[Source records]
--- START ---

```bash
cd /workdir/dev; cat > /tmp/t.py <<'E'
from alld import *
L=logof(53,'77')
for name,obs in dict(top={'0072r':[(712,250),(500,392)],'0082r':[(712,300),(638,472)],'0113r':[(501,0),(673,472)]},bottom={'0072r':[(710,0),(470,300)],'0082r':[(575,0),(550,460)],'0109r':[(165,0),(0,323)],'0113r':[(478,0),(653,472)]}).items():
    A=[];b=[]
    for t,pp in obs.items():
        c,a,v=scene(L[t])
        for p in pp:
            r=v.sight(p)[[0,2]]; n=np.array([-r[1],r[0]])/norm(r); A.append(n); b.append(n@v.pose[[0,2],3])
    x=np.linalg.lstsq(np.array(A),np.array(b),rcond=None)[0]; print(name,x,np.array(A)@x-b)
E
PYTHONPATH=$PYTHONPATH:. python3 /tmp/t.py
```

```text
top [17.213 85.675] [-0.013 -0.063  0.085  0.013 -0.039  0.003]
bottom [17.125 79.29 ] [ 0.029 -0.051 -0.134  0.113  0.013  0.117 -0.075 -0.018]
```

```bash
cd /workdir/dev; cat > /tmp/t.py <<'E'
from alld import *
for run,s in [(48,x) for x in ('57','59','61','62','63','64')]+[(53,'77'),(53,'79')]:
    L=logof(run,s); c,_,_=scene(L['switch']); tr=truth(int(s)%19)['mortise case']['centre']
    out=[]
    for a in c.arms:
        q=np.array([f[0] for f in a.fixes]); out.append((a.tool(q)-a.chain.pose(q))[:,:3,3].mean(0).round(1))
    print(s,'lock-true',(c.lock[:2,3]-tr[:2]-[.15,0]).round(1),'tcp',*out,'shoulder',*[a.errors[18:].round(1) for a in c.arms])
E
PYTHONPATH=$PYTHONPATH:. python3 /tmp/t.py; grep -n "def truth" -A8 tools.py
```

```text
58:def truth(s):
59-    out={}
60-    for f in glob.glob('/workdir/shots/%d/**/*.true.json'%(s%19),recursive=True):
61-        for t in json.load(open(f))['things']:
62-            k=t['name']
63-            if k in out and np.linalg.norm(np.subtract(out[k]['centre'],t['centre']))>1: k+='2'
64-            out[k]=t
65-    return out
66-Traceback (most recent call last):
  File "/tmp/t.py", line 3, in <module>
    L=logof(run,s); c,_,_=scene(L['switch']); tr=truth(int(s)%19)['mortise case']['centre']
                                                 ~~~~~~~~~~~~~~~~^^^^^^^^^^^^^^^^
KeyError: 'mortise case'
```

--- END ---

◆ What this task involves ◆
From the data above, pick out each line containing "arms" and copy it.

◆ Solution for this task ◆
    for a in c.arms:
    print(s,'lock-true',(c.lock[:2,3]-tr[:2]-[.15,0]).round(1),'tcp',*out,'shoulder',*[a.errors[18:].round(1) for a in c.arms])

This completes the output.